Octavia couldn't have been more shocked if Amelia had spat a watermelon seed on her pants. "Amelia! You're trying things beyond your ability! This will lead to terrible trouble! Look what you've already done to poor Bob Jessup."
Oh, boy, I hadn't known Amelia that long, but I already knew that was a poor way to get her to comply with your wishes. If Amelia was proud of anything, it was her witchy ability. Challenging her expertise was a sure way to rattle her. On the other hand, Bob was a major fuckup.
"Can you change him back?" I asked the older witch.
Octavia looked at me sharply. "Of course," she said.
"Then why don't you do it, and we can go from there?" I said.
Octavia looked very startled, and I knew I shouldn't have gotten up in her face like that. On the other hand, if she wanted to show Amelia that her magic was more powerful, here was her chance. Bob the cat was sitting in Amelia's lap, looking unconcerned. Octavia reached in her pocket and pulled out a pill container filled with what looked like marijuana; but I guess any dried herb pretty much looks the same, and I haven't ever actually handled marijuana, so I'm no judge. Anyway, Octavia took a pinch of this dried green stuff and reached out to let the bits drop on the cat's fur.

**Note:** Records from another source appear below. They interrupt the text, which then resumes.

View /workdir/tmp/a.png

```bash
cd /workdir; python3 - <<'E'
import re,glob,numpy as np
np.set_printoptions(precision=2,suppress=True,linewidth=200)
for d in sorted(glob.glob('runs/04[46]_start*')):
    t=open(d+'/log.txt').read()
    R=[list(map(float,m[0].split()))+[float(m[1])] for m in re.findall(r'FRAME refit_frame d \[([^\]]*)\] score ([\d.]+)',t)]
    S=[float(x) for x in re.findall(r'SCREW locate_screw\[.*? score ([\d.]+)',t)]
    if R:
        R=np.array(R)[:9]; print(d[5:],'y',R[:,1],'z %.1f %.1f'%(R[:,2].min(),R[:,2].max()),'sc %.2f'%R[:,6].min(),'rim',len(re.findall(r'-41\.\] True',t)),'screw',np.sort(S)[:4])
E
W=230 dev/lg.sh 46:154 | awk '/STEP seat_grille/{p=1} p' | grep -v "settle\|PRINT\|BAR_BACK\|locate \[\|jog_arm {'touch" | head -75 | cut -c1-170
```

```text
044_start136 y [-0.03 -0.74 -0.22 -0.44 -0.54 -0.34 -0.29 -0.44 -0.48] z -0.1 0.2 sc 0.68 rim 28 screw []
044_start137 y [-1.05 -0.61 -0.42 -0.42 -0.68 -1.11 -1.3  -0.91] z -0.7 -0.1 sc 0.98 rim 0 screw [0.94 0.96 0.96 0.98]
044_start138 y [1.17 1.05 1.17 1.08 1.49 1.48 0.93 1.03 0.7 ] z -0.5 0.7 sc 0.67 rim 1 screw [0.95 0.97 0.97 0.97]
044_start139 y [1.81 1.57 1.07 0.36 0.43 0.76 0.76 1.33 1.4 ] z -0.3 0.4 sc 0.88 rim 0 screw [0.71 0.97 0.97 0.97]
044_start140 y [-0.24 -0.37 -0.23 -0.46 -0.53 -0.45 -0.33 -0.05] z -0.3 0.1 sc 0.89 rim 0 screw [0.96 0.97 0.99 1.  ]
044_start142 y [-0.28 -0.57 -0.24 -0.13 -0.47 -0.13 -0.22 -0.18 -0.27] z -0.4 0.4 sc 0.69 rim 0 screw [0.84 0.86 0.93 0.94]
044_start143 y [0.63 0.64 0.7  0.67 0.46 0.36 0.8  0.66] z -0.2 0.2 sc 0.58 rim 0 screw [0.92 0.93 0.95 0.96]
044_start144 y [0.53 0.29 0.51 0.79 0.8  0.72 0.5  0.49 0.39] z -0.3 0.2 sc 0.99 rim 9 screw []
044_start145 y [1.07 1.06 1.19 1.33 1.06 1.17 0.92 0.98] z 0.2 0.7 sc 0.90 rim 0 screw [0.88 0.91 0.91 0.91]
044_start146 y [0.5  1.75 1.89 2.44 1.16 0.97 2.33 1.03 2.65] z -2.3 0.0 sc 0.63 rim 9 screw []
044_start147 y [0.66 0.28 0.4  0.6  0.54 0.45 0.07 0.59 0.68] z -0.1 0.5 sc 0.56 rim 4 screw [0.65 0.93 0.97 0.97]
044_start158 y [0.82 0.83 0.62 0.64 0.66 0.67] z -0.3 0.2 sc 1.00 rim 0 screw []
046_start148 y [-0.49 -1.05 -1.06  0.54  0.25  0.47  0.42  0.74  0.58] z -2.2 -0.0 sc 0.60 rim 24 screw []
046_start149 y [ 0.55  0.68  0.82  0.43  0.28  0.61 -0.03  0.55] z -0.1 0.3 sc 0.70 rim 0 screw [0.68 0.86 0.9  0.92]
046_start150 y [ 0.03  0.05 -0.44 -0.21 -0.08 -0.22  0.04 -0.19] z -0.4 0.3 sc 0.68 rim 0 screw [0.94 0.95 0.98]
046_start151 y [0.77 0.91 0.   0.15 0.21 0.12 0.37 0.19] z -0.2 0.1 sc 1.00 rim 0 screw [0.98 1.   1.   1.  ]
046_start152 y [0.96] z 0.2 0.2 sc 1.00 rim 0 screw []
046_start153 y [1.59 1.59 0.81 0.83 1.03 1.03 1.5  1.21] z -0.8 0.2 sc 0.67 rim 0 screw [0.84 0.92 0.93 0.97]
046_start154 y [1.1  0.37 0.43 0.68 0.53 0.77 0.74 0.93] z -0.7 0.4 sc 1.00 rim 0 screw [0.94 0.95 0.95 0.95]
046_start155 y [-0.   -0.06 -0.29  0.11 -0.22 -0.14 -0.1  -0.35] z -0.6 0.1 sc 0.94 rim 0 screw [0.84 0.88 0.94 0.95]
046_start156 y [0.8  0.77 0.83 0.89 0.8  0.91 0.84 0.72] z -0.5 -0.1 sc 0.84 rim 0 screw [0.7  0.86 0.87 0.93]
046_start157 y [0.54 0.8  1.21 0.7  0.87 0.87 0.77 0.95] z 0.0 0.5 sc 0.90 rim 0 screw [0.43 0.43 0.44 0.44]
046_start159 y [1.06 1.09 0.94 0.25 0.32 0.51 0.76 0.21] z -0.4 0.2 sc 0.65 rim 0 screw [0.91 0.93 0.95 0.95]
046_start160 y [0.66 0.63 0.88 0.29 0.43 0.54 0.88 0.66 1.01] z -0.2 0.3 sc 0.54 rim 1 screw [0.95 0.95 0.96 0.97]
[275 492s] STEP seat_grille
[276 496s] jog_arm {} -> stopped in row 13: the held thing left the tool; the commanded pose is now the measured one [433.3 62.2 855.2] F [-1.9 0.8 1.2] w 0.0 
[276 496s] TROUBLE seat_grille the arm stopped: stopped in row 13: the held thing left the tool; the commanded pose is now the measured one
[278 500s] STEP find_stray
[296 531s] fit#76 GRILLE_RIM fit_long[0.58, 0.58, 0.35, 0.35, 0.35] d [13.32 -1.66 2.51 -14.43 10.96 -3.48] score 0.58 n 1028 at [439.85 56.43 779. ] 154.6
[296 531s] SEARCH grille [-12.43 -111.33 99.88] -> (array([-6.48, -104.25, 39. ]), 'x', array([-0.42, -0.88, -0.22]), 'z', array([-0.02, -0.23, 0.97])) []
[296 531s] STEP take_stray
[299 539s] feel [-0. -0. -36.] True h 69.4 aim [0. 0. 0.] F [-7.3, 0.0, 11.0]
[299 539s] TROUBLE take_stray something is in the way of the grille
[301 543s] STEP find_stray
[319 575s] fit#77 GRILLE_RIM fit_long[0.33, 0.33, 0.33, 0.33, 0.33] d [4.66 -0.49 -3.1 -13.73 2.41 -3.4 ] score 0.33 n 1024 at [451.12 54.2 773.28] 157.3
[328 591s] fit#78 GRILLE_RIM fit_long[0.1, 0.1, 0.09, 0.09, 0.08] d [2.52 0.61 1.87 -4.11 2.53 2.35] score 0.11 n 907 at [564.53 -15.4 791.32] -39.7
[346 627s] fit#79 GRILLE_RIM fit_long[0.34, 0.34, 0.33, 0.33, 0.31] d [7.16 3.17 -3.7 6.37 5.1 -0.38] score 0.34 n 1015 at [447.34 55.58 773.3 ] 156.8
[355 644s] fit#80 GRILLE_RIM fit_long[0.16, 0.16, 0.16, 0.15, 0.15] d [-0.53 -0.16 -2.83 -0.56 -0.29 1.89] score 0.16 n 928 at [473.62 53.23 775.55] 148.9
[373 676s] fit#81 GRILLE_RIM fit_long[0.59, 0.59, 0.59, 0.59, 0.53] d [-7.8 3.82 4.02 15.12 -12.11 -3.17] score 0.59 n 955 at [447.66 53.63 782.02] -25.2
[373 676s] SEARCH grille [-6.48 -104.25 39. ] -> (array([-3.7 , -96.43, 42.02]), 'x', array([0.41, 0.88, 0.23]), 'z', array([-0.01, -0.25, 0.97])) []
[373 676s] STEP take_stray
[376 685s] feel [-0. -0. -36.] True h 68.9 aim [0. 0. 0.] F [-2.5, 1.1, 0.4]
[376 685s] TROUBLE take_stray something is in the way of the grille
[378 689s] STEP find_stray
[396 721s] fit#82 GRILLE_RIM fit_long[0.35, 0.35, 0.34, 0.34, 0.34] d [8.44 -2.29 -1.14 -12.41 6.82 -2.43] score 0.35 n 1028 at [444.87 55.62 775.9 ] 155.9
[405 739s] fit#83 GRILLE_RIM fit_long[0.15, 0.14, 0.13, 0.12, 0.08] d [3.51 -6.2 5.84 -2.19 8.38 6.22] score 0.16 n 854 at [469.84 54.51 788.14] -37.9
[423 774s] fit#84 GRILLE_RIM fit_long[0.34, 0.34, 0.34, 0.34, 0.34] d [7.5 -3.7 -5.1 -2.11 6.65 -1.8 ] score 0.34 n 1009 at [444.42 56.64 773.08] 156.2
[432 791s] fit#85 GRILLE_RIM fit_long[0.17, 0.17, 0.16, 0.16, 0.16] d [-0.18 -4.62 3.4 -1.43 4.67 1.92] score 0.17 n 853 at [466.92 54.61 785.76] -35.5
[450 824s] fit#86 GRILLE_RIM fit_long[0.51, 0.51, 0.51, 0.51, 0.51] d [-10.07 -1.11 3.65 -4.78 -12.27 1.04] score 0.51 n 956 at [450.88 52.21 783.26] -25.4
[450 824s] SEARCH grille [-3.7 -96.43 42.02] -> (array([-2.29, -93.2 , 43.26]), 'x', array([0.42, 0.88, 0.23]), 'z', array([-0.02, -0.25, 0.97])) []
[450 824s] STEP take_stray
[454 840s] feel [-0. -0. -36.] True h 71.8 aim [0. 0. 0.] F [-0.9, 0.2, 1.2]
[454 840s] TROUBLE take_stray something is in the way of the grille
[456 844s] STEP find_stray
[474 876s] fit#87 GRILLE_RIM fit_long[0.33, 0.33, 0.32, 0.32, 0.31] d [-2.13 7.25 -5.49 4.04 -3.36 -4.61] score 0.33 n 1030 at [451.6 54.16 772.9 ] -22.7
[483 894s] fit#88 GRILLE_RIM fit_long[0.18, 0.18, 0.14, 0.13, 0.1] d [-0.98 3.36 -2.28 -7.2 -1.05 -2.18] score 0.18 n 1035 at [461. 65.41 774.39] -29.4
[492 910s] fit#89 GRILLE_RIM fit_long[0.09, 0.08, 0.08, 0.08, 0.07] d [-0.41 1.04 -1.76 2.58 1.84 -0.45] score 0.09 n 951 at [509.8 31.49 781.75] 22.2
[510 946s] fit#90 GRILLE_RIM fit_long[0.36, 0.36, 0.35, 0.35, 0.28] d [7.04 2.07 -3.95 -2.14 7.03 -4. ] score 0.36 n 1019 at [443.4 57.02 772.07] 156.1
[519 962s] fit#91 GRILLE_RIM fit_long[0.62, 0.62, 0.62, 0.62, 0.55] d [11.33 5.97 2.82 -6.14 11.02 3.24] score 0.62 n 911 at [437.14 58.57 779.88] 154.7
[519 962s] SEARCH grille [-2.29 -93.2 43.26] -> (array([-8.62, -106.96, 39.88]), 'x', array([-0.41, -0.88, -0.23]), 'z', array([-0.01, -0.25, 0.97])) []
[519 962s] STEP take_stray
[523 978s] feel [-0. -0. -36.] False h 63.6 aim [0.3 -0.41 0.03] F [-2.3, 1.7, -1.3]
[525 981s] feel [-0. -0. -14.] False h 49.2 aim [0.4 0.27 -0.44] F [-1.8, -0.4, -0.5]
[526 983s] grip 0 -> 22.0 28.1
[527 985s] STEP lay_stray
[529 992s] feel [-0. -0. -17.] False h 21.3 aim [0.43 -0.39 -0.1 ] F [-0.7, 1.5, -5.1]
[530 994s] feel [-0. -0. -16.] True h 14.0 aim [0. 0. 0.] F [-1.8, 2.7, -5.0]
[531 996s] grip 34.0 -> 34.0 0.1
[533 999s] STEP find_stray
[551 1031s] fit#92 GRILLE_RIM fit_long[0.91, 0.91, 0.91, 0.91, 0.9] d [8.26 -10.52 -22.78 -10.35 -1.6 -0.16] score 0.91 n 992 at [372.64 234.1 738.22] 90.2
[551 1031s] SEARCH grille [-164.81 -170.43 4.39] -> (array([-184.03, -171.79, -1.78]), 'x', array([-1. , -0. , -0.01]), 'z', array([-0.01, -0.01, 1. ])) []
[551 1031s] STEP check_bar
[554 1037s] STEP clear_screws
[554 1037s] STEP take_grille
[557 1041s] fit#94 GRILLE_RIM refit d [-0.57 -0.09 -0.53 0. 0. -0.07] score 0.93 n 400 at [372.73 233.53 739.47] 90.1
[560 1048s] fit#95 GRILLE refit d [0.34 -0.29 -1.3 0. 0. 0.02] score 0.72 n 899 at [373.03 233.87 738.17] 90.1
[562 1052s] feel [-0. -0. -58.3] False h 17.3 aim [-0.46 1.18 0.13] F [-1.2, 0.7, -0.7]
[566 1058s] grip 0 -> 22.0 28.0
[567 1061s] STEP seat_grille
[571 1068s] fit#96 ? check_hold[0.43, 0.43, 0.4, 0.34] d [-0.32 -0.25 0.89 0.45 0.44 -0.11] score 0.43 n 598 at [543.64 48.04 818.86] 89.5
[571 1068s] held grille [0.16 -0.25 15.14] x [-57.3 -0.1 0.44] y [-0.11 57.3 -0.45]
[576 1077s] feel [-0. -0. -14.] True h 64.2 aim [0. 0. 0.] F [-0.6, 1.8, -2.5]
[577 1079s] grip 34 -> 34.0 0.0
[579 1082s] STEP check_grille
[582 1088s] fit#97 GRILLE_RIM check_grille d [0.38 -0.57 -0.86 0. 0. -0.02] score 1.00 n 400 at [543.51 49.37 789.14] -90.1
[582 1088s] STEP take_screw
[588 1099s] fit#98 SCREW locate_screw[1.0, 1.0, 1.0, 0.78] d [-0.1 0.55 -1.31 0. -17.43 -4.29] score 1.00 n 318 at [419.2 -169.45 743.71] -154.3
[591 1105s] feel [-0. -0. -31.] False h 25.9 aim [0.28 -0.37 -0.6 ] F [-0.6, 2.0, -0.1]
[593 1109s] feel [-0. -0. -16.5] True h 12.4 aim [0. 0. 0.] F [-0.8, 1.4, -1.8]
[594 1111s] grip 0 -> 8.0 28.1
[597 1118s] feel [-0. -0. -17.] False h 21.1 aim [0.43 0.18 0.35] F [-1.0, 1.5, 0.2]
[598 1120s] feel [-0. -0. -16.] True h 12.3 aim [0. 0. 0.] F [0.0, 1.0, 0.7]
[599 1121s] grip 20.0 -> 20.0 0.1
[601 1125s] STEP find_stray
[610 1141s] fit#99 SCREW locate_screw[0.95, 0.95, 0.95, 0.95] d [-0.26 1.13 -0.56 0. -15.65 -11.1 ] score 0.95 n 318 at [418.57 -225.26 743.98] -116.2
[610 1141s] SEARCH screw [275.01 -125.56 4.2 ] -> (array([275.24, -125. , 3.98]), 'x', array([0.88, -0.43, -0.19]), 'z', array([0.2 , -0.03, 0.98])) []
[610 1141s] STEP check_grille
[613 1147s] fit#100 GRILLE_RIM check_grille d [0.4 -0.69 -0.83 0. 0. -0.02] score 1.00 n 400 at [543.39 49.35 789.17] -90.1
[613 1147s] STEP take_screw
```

Bob didn't seem to mind.
Amelia's face was a picture as she watched Octavia casting a spell, which seemed to consist of some Latin, a few motions, and the aforementioned herb. Finally, Octavia uttered what must have been the esoteric equivalent of "Allakazam!" and pointed at the cat.
Nothing happened.
Octavia repeated the phrase even more forcefully. Again with the finger pointing.
And again with the no results.
"You know what I think?" I said. No one seemed to want to know, but it was my house. "I wonder if Bob was always a cat, and for some reason he was temporarily human. That's why you can't change him back. Maybe he's in his true form right now."
"That's ridiculous," the older witch snapped. She was some kind of put out at her failure. Amelia was trying hard to suppress a grin.